L’illusione della soluzione
Questo modello di presumere inconsciamente che una particolare soluzione funzionerebbe, può portare a situazioni in cui i team finiscono per fornire esattamente ciò che è specificato solo per scoprire che non è ciò di cui le persone avevano bisogno o si aspettavano. Le diverse prospettive di chi è coinvolto rimangono inascoltate e potrebbe esserci un tacito disaccordo sul motivo per cui il cambiamento è necessario, quale ne sia l’ambito e come verrà realizzato. Chi ha lavorato a progetti di questo tipo conosce bene quanti conflitti possono emergere, spesso nei momenti meno opportuni. A questo proposito, la “soluzione” implementata non è affatto una “soluzione”: la modifica implementata potrebbe aver effettivamente peggiorato le cose, con gli utenti che si lamentano a gran voce del fatto che non fa ciò di cui hanno bisogno. Il prodotto implementato potrebbe rimanere inutilizzato, con le parti interessate che lo detestano attivamente e trovano modi per evitarlo. Diventa un errore costoso e (metaforicamente) raccoglie polvere, proprio come i luccicanti gadget tecnici inutilizzati di cui ho parlato prima. Si tratta di un esito davvero negativo: tempo e denaro vengono sprecati, ma anche le relazioni con gli stakeholder ne vengono danneggiate poiché il prodotto non soddisfa le aspettative. Potrebbe anche essere “in tempo” e “nel rispetto del budget”, ma se nessuno lo usa, non costituirà un beneficio e probabilmente sarà un errore costoso!
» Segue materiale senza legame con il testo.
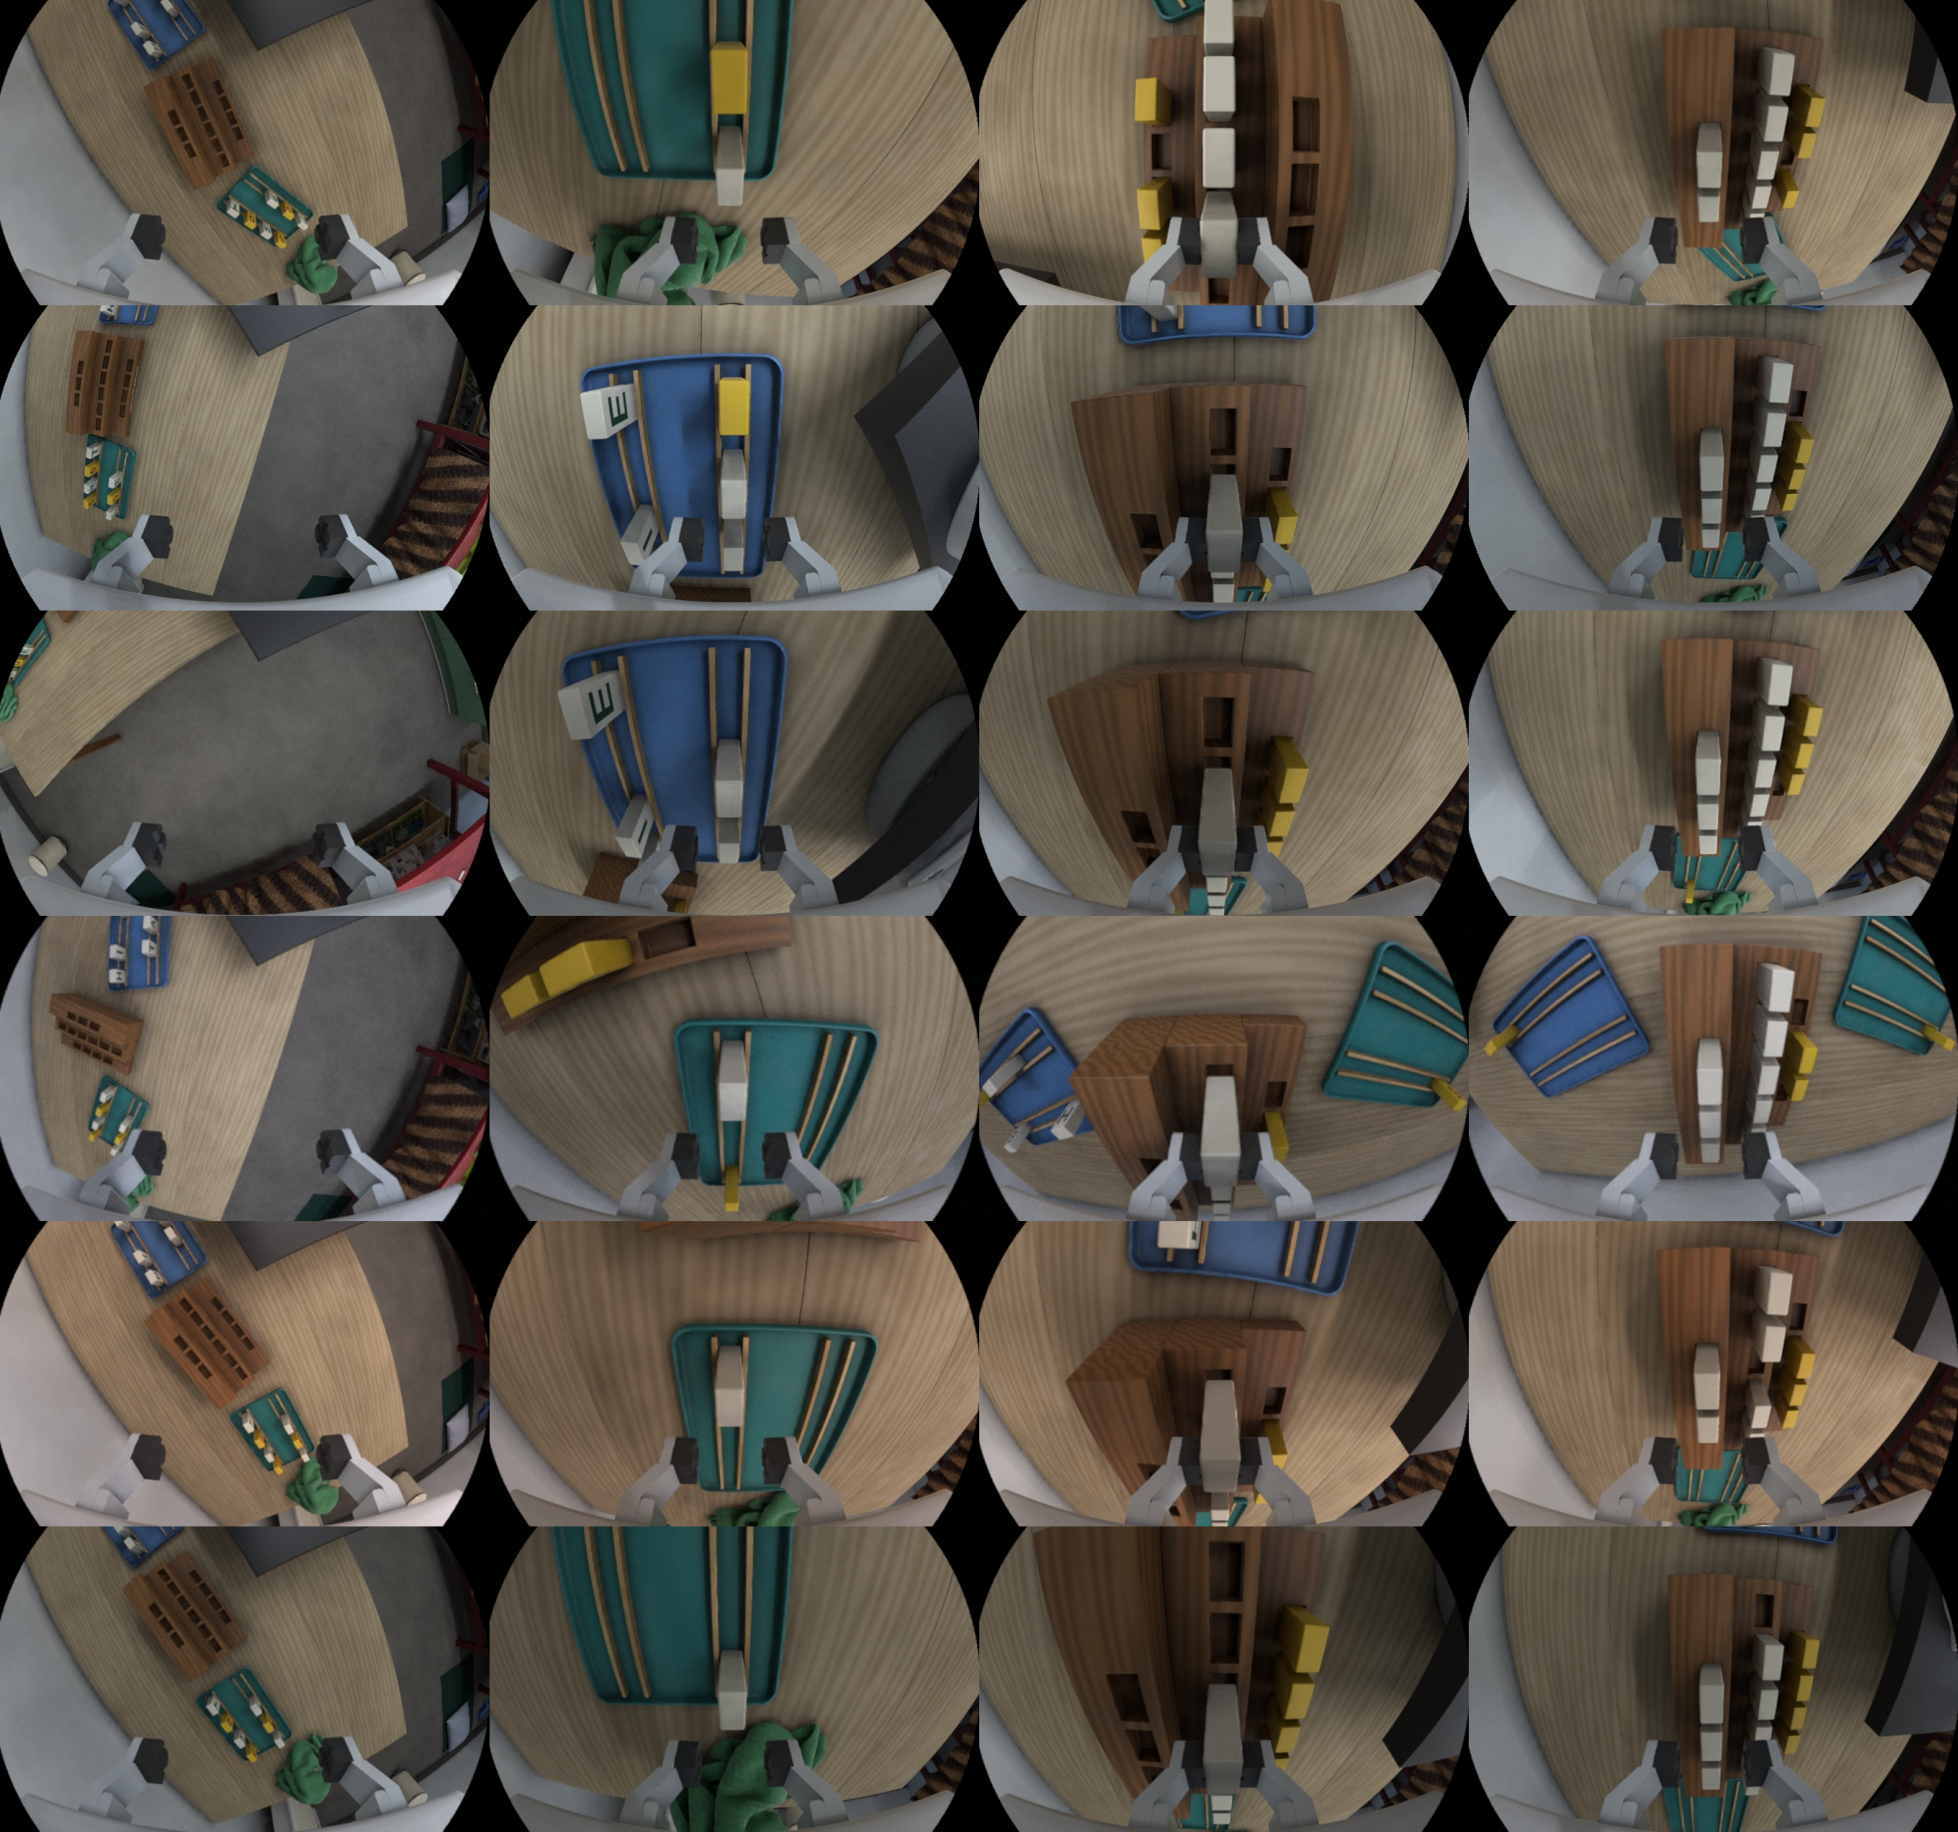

Tuttavia, esiste un modo per sapere in anticipo come potrebbe andare a finire.
L’importanza dell’analisi dei problemi pre-progetto
Che si stia lavorando in un ambiente agile, a cascata o ibrido, o che si stia seguendo un progetto o la gestione del ciclo di vita di un prodotto, è necessario concentrarsi a sufficienza sull’analisi iniziale. Questa analisi del problema breve, nitida e pre-progetto è il tipo di lavoro che non richiede molto tempo, produce indicazioni concise e può essere svolta rapidamente. Tuttavia, garantisce che le parti chiave interessate raggiungano un accordo sul perché, cosa e come del progetto. Ci sono molte tecniche che possono aiutare a capirlo, e in questo articolo mi concentrerò solo su alcune che possono aiutare a esplorare e ottenere un accordo sul perché. In primo luogo, è importante esplorare la situazione problematica percepita dal punto di vista delle diverse parti interessate. Approccio come il modello del diagramma causa-effetto a lisca di pesce, ma anche altri, possono essere di aiuto portando a scambi di idee su quale forma assume il successo e come può essere misurato. In questa fase iniziale, una discussione sui fattori critici di successo (CSF, critical success factor) e degli indicatori chiave di prestazione (KPI, key performance indicator) può rivelarsi davvero utile.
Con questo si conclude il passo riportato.